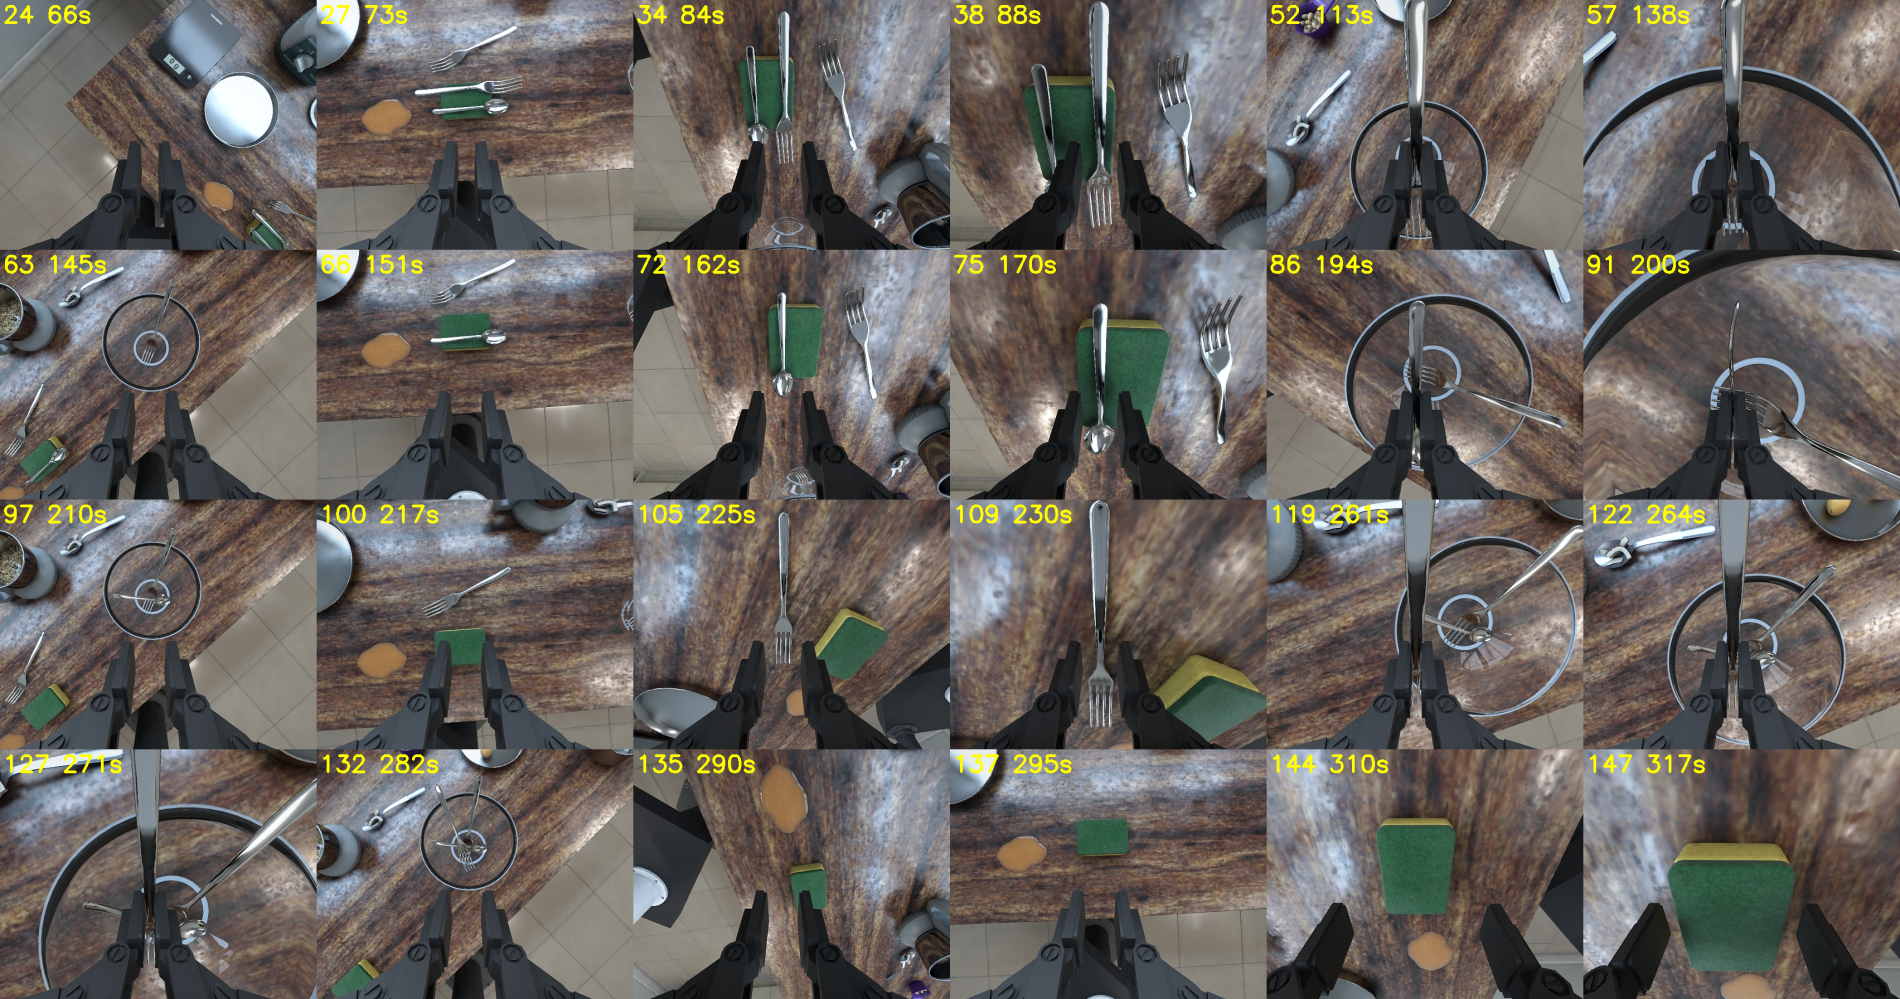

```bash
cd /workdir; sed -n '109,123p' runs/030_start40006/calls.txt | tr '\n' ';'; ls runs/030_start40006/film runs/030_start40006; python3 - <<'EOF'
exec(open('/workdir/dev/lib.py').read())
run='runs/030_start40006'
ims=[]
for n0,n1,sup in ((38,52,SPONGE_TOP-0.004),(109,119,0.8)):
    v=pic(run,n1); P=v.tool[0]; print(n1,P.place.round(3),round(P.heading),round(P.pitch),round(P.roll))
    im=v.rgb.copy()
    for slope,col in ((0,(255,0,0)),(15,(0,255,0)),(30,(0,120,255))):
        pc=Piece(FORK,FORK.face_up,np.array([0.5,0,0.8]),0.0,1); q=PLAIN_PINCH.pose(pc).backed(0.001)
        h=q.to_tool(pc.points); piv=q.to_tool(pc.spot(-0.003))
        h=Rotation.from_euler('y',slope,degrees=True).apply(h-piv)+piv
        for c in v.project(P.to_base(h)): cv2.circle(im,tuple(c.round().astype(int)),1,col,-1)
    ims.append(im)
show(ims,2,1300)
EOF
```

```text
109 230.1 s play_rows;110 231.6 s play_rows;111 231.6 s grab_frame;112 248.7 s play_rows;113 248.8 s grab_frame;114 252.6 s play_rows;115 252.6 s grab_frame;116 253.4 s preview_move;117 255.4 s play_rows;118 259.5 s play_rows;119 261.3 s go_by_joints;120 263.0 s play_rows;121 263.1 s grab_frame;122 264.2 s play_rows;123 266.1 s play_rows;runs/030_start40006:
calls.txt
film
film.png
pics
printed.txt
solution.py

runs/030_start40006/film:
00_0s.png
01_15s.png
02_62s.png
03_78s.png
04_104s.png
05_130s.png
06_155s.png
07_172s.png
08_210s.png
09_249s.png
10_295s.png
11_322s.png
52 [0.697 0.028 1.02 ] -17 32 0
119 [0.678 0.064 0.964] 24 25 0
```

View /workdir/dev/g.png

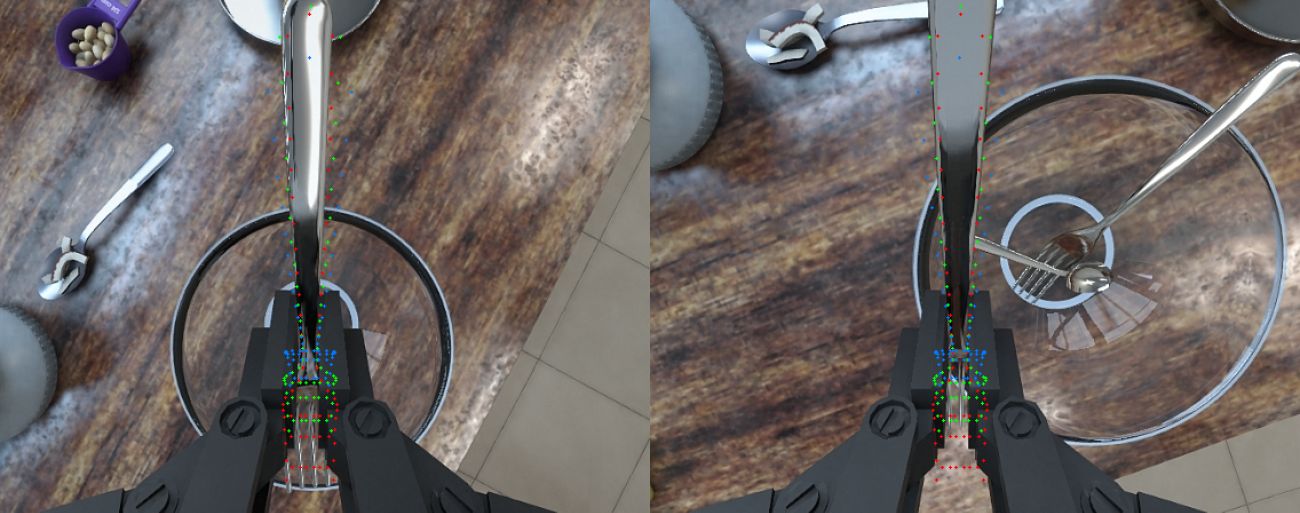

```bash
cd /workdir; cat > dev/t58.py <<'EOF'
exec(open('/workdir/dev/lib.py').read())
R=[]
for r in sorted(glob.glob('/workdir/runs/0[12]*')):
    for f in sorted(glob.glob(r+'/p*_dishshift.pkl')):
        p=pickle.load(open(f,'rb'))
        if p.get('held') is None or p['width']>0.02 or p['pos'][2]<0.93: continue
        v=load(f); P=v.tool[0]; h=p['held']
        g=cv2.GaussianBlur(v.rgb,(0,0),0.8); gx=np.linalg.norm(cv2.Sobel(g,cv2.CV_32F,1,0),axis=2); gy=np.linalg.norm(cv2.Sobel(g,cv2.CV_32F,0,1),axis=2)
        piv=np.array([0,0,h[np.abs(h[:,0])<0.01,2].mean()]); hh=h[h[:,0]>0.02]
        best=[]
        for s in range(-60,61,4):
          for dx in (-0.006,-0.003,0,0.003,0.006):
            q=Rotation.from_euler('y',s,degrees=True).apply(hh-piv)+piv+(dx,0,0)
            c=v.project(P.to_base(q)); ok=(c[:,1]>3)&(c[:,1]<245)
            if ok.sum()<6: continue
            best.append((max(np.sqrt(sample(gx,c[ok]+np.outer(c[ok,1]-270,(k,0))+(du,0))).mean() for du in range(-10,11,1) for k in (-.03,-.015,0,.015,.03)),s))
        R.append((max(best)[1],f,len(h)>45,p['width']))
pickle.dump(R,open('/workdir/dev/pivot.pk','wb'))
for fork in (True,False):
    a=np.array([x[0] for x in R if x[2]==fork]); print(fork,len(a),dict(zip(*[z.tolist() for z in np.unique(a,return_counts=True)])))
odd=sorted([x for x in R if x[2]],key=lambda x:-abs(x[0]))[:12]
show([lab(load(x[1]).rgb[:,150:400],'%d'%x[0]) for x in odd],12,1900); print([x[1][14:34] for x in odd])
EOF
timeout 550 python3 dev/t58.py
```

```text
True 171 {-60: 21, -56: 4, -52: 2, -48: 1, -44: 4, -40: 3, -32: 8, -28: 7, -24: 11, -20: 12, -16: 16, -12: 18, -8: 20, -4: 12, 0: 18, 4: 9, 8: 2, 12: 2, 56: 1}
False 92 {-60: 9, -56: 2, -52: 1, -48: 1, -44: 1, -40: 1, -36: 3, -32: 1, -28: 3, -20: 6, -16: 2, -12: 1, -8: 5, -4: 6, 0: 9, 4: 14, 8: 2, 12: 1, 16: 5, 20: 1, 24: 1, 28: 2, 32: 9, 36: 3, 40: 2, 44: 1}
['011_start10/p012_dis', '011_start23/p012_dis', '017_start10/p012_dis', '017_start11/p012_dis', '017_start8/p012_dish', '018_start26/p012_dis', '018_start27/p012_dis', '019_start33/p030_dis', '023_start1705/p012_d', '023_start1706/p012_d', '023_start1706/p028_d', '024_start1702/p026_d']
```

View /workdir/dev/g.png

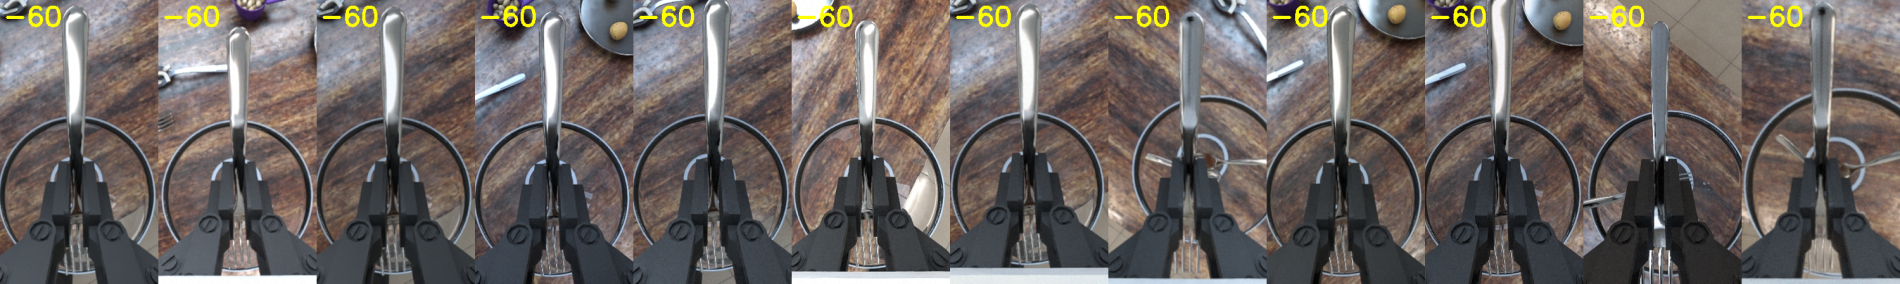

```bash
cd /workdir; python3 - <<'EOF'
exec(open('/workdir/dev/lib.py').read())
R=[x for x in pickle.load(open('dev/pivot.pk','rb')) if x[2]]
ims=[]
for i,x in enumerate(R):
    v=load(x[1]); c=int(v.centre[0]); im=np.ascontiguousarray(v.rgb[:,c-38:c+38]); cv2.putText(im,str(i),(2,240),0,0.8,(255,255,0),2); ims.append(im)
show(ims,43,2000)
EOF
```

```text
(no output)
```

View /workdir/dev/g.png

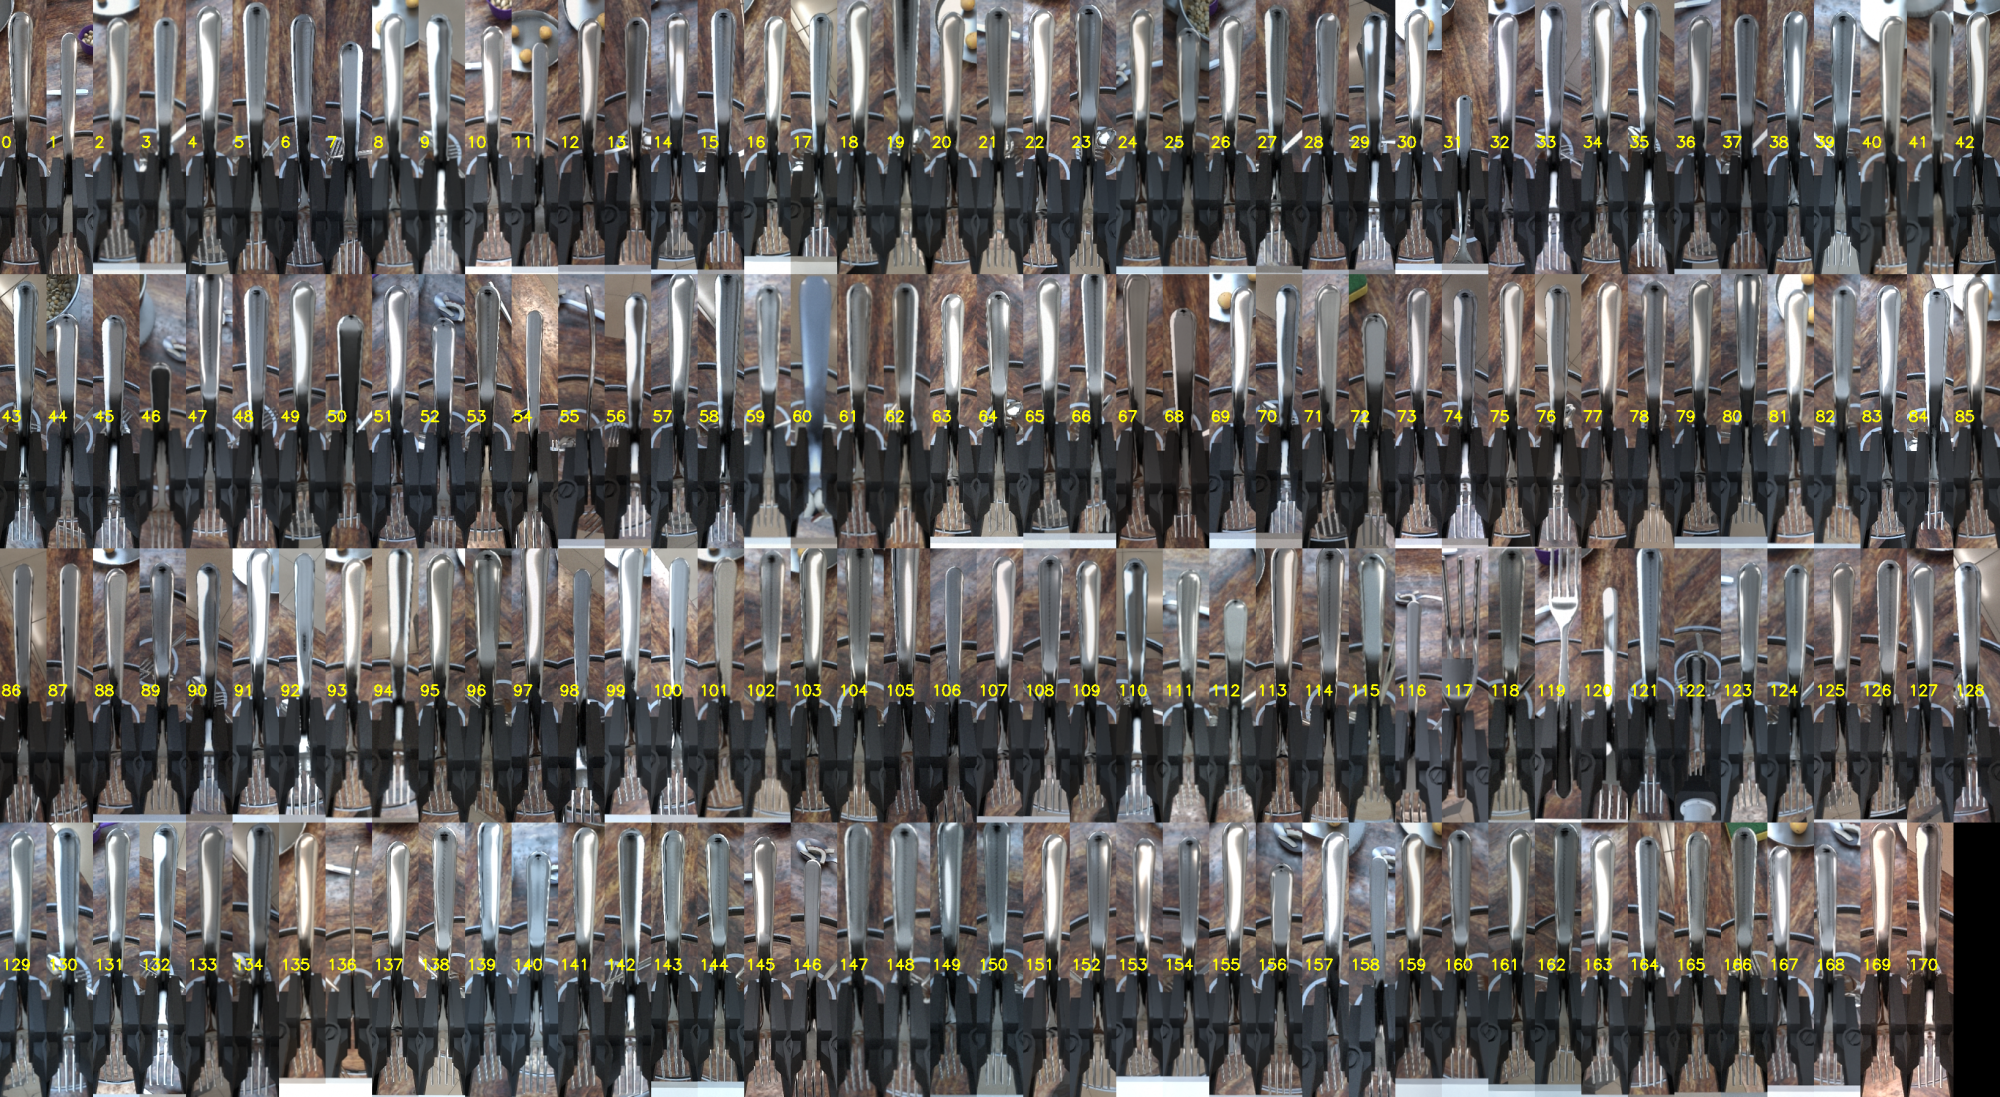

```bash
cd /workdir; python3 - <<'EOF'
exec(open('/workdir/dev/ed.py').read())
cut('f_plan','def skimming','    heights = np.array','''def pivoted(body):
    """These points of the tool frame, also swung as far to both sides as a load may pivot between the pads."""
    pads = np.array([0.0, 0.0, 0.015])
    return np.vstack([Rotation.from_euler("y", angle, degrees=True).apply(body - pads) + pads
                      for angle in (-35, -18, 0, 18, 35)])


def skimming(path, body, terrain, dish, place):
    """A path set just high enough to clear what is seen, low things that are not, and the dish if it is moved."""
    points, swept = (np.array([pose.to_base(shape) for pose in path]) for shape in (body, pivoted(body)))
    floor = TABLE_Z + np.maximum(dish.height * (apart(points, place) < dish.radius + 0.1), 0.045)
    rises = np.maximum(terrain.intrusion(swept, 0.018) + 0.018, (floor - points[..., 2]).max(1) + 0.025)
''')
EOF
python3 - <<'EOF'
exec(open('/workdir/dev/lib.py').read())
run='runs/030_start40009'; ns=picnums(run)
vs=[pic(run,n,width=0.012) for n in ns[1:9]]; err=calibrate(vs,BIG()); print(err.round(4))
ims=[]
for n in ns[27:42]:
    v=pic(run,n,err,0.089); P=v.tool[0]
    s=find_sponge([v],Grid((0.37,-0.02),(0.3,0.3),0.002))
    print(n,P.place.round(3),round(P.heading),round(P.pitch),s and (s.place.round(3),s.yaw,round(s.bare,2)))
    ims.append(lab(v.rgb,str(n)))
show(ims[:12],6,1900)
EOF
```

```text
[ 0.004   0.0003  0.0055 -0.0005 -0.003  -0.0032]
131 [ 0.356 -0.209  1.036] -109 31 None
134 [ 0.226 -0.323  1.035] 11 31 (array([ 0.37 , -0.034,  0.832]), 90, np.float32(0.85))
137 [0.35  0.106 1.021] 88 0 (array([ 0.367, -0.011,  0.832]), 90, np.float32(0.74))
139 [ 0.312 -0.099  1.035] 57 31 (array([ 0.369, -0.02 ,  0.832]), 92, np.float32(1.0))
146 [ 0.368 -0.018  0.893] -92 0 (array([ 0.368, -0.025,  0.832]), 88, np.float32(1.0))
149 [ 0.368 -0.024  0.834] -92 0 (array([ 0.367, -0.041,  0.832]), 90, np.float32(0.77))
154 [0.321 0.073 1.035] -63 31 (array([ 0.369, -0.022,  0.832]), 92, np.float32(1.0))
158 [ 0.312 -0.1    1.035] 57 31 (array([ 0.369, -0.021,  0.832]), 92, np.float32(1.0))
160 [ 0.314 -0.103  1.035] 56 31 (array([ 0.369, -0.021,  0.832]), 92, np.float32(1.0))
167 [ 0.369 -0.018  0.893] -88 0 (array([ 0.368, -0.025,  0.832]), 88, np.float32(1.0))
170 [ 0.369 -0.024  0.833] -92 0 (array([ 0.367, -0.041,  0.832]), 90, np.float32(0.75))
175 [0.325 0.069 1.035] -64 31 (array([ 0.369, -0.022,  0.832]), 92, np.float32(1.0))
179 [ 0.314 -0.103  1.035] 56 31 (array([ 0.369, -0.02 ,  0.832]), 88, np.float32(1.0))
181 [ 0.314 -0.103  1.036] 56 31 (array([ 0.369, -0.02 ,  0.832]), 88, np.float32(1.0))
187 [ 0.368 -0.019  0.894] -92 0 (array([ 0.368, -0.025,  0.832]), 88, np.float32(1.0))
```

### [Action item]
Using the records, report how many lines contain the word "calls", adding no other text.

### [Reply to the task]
2